On March 8, 2019, Hifumi Okunuki, and Louis Carlet were interviewed by Icelandic television about Efling's one-day maids' strike covering the whole of Reykjavík, which took place on the same date.

==Notable legal victories==

=== The Language of Labour Relations ===
While most foreign workers in Japan are employed in the context of their native language, or English, both at the time of hiring and during their day-to-day workplace operations, employers typically attempt to dominate foreign union members by refusing to negotiate in the language of the workplace. In response Tozen Union invented and endeavours to establish the concept of The Language of Labour Relations, which contends that employers are not allowed to suddenly use a different language when their employees begin Collective Bargaining.

In a 2016 Tokyo Labour Commission ruling on Tozen Union's case against Tokyo Gakugei University, the commission established that employers are not allowed to unilaterally establish the conditions of Collective Bargaining, confirming that this includes the language in which negotiations will take place.

=== The right to strike for independent contractors ===
In an October 2019 Tokyo Labour Commission ruling, the commission established that teachers hired by Gaba Corporation as independent contractors have the right to strike.

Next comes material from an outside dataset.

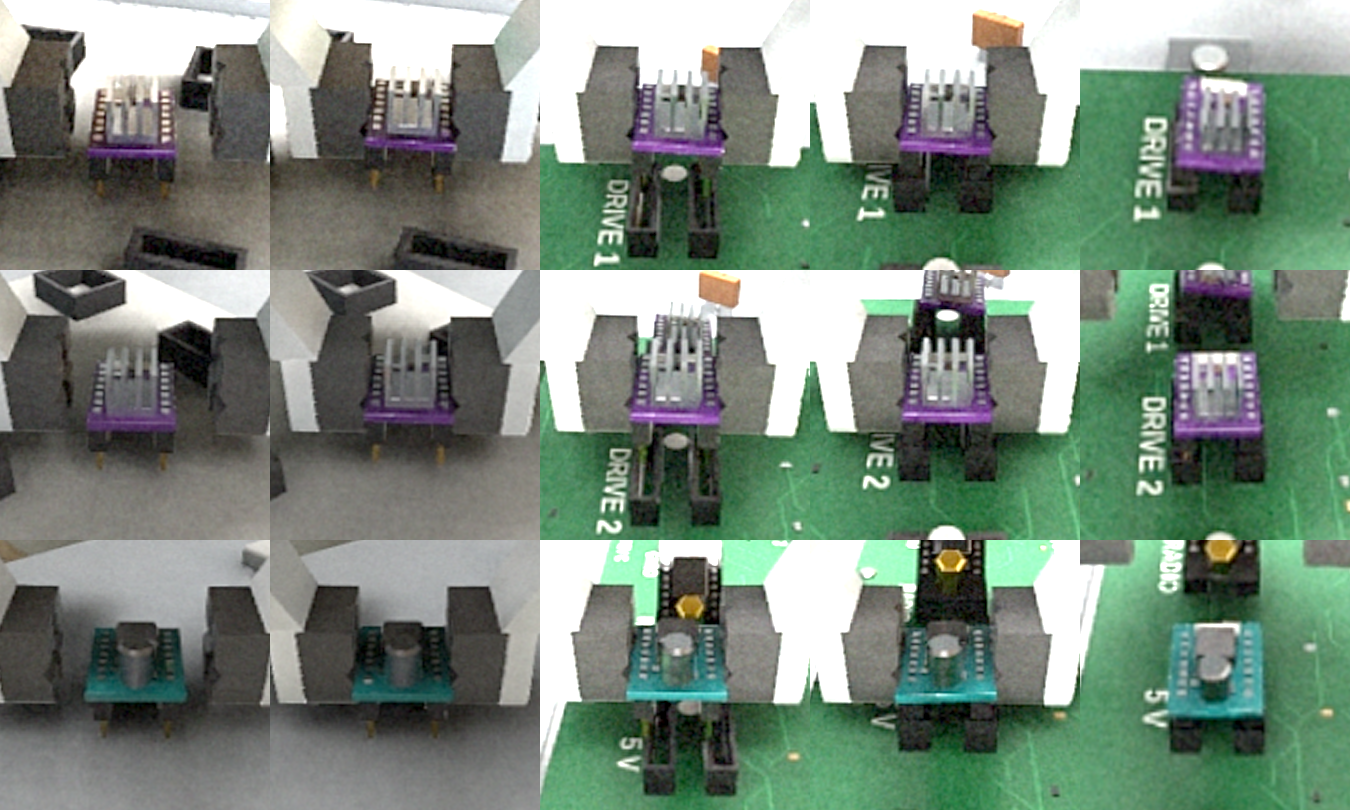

Tozen union and its Gaba Union Local sued Gaba Corporation to overturn warning letters issued to striking teachers. Gaba Corporation claimed that its over 1000 teachers were independent contractors, and thus were not protected by the rights of workers and Japan's Trade Union act. In a previous Osaka Labour Commission case victory filed by the General Union, the commission had recognized these employees' right to Collectively Bargain. Gaba Corporation management tried to nullify the impact of the ruling by claiming that even if the teachers had the right to Collective Bargaining, they didn't have the right to strike, which the Tokyo Labour Commission rejected based on Tozen's arguments. In Japan, the right to Solidarity, Collective Bargaining, and Collective Action (including strikes) are set in Article 28 of the Constitution, and cannot be divided.